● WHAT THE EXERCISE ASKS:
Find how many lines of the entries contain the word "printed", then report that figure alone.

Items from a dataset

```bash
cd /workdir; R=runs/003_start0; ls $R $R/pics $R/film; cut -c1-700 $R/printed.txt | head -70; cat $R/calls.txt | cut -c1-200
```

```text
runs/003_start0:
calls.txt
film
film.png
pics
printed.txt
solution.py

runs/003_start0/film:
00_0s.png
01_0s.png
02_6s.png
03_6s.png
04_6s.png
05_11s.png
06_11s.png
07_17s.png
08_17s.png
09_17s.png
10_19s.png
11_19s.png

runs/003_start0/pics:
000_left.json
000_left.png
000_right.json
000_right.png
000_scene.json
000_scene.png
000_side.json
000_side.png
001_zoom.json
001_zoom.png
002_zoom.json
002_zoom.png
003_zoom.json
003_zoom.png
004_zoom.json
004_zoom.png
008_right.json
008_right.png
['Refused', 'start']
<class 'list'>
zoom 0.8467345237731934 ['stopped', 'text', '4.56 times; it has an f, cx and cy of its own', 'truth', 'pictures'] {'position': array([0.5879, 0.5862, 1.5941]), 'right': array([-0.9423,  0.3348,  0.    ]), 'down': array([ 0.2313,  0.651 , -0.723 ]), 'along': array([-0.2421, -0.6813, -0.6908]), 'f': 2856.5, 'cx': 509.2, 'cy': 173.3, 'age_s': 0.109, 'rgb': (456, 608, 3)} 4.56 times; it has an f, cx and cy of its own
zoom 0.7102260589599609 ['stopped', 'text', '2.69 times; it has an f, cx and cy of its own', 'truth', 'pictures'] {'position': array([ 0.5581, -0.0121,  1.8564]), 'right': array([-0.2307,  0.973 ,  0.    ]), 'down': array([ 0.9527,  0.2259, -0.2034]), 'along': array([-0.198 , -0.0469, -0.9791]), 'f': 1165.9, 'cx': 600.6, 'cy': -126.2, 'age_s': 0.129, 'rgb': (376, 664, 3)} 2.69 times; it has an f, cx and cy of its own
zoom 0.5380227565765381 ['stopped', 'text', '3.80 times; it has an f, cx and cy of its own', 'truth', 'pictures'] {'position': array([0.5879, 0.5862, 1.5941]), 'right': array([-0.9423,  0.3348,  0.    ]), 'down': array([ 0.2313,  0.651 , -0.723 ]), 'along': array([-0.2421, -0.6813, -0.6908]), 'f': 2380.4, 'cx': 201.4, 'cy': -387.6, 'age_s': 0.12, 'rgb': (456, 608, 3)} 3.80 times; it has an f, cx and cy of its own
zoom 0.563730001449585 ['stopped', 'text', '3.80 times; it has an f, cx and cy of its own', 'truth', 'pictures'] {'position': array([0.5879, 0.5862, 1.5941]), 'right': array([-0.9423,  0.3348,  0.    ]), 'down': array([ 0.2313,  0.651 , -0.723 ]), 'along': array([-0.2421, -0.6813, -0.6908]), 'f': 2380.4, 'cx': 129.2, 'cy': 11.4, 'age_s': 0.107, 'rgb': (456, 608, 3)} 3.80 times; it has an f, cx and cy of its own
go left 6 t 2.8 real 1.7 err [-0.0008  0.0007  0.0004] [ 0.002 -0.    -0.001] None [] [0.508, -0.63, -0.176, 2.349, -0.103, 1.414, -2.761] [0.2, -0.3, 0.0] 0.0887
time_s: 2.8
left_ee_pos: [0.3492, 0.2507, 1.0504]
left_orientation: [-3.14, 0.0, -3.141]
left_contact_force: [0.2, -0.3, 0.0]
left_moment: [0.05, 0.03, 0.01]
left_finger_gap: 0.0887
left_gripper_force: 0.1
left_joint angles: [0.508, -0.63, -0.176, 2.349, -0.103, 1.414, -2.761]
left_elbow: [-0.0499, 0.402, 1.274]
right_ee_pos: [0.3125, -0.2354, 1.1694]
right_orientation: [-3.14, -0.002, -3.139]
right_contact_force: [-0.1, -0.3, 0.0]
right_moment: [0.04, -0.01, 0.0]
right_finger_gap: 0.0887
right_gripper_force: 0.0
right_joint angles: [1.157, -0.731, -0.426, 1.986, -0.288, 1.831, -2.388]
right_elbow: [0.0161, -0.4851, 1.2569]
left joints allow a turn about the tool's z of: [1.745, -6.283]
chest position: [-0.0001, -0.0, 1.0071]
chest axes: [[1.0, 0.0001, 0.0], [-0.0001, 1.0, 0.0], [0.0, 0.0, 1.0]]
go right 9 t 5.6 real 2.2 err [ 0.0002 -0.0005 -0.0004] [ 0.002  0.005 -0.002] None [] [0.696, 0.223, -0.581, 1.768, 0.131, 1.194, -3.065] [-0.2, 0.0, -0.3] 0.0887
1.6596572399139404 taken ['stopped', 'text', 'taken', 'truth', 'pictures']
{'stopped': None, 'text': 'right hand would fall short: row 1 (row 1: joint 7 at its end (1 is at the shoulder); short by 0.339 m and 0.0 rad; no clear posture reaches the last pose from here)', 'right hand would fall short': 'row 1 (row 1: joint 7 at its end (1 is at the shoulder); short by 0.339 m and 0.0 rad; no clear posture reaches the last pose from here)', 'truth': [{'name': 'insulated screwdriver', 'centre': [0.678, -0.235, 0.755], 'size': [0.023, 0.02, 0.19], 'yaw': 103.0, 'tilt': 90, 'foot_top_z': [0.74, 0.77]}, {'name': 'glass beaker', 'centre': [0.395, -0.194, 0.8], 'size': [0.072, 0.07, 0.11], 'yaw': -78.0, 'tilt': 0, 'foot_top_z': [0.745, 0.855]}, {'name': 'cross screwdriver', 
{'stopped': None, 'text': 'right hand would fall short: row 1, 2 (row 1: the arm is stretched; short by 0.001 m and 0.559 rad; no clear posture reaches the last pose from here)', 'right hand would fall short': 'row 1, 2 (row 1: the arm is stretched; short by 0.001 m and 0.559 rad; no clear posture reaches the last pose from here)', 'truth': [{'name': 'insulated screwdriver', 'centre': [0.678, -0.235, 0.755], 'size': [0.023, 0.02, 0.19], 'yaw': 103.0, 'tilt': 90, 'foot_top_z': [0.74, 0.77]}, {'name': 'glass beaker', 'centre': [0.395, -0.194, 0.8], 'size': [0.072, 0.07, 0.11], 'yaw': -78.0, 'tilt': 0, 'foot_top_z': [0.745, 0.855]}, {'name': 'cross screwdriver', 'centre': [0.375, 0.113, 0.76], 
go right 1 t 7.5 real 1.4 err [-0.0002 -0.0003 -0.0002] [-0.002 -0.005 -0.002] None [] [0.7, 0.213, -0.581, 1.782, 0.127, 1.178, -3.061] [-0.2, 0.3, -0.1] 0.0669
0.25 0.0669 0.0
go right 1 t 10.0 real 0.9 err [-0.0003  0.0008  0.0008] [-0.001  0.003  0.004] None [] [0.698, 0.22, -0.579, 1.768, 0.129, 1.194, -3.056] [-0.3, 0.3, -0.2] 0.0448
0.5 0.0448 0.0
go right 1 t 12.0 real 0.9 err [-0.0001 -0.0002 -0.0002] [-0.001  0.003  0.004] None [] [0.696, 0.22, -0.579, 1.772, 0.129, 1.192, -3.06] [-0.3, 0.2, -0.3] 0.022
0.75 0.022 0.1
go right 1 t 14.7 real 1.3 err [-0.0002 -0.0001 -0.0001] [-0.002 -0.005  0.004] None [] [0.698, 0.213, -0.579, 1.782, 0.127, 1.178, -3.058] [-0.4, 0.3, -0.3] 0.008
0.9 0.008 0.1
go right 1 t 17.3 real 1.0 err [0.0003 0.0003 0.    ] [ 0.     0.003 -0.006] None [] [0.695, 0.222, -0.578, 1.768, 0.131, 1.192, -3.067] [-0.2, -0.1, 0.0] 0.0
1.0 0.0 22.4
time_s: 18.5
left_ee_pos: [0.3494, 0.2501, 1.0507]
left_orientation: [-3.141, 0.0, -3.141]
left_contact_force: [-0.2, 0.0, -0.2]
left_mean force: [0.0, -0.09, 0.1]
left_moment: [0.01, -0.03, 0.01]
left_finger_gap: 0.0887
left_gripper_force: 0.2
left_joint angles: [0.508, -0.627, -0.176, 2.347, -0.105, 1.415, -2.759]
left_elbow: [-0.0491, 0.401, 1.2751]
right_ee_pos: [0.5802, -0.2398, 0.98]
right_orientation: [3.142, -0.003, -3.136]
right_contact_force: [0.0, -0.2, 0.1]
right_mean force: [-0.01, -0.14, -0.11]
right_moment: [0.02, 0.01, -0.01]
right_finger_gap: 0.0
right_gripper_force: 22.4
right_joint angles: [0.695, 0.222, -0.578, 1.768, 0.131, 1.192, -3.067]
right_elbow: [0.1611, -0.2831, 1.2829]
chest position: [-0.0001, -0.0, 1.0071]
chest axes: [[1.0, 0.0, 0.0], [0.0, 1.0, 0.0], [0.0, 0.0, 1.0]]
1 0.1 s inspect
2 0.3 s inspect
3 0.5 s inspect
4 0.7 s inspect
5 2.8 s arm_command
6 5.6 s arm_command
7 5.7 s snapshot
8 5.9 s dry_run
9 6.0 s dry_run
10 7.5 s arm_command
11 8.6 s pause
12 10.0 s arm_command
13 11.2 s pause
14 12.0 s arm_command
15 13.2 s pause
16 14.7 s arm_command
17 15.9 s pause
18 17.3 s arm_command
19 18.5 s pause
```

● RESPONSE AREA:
2